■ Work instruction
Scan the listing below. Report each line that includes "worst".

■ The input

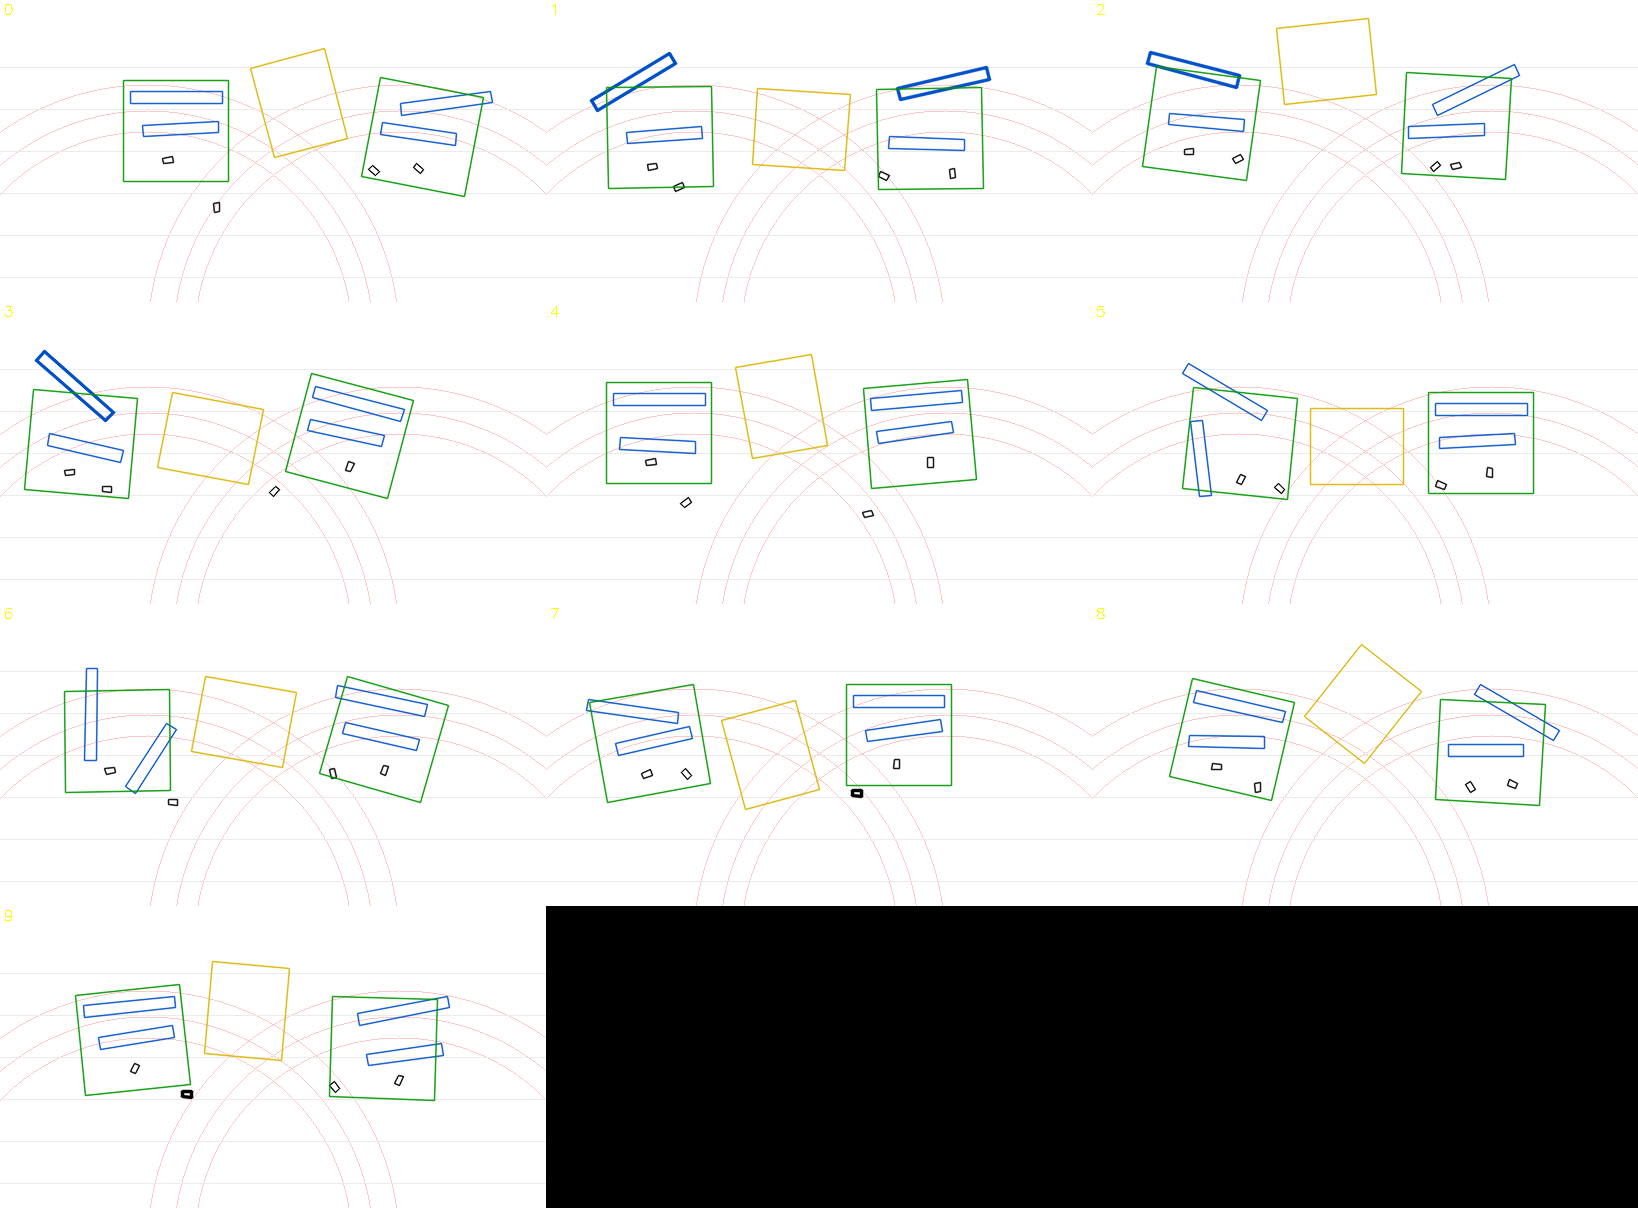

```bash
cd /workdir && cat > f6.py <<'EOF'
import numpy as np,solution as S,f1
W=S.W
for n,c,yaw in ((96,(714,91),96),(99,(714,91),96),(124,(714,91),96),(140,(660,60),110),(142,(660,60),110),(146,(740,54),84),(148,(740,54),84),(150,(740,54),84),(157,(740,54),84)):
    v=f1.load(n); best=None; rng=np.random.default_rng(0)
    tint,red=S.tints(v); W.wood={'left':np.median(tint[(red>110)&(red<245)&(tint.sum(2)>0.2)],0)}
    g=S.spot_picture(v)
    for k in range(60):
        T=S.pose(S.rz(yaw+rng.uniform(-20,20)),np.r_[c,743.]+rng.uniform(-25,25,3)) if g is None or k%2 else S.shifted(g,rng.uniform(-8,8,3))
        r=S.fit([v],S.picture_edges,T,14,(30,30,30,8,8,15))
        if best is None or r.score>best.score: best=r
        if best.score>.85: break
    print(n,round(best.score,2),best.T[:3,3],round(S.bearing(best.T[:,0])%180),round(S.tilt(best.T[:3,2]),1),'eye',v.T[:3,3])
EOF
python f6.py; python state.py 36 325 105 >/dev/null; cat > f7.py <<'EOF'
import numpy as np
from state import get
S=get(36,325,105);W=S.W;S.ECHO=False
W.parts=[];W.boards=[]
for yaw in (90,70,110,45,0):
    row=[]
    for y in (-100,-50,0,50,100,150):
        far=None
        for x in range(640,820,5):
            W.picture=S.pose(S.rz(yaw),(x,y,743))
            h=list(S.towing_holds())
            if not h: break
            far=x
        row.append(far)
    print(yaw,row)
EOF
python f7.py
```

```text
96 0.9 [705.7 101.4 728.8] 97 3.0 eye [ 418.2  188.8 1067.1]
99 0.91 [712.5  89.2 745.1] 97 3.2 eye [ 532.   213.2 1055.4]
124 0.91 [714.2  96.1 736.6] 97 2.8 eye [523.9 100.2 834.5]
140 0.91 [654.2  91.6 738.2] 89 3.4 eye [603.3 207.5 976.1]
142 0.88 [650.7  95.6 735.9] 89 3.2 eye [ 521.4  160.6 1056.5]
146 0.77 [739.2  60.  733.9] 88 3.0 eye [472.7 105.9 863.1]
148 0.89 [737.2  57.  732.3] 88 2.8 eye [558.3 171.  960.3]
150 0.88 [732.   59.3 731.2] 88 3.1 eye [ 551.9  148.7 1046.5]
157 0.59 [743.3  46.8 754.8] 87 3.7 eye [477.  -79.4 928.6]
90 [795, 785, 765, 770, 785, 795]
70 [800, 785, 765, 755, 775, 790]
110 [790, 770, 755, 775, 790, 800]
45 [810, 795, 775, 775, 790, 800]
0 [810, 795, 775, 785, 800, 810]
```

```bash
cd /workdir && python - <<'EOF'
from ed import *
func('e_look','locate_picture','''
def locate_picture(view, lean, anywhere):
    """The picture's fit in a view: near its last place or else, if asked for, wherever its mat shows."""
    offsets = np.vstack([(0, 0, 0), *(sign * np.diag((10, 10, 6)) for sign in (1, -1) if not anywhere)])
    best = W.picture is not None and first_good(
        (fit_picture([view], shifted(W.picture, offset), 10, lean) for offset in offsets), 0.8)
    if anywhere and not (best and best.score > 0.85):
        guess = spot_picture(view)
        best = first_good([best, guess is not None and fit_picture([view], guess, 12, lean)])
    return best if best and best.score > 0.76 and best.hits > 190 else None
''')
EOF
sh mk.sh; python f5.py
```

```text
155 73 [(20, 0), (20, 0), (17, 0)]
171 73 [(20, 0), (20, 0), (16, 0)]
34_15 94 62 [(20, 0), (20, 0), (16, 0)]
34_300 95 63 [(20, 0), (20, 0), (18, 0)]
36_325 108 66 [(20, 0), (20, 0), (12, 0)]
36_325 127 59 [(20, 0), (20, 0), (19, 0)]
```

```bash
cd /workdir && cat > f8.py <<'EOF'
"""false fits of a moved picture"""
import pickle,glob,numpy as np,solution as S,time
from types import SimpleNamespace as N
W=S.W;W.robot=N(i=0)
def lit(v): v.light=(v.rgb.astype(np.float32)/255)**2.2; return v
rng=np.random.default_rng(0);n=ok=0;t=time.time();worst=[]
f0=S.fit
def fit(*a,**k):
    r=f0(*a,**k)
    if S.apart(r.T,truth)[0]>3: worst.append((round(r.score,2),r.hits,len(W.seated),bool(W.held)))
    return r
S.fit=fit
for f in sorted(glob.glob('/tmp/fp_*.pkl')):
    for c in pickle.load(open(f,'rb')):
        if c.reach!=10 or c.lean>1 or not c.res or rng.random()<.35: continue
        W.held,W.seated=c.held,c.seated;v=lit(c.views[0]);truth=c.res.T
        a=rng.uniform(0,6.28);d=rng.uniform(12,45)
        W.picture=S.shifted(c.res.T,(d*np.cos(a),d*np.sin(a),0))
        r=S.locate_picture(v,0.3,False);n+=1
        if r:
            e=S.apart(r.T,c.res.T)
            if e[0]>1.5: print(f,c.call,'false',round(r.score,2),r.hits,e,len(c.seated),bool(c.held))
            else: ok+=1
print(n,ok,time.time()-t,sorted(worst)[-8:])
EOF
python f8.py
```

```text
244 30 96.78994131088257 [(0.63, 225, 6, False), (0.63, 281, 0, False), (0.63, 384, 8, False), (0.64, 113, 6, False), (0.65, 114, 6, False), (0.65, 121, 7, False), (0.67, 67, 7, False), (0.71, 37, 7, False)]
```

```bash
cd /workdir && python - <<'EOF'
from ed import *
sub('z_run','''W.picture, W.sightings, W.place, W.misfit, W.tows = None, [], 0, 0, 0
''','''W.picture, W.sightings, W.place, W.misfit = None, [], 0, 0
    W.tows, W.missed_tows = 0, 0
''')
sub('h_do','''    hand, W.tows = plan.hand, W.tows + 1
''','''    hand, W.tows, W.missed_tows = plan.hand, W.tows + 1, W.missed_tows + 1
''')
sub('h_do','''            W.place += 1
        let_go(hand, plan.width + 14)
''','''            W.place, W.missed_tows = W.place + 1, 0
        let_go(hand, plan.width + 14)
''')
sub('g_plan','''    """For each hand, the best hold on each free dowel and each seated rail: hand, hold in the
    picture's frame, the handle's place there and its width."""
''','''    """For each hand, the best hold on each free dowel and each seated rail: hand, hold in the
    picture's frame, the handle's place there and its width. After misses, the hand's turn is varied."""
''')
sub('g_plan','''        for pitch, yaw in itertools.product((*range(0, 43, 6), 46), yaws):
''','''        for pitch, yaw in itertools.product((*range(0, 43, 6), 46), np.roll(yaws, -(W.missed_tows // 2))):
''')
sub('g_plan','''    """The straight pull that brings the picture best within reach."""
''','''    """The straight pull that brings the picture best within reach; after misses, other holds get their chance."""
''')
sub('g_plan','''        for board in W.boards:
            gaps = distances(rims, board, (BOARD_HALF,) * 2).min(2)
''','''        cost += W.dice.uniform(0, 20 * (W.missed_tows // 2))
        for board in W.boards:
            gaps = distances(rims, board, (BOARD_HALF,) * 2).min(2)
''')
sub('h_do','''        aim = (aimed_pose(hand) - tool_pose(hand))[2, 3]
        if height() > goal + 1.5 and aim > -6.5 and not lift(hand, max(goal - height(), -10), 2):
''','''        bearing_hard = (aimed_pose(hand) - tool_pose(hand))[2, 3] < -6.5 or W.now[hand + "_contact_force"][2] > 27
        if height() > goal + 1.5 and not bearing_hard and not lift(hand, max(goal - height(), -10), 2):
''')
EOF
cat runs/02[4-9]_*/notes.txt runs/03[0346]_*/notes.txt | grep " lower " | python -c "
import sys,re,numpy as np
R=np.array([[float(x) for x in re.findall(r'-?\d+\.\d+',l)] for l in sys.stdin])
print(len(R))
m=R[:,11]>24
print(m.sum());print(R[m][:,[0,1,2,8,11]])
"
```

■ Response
rng=np.random.default_rng(0);n=ok=0;t=time.time();worst=[]
    if S.apart(r.T,truth)[0]>3: worst.append((round(r.score,2),r.hits,len(W.seated),bool(W.held)))
print(n,ok,time.time()-t,sorted(worst)[-8:])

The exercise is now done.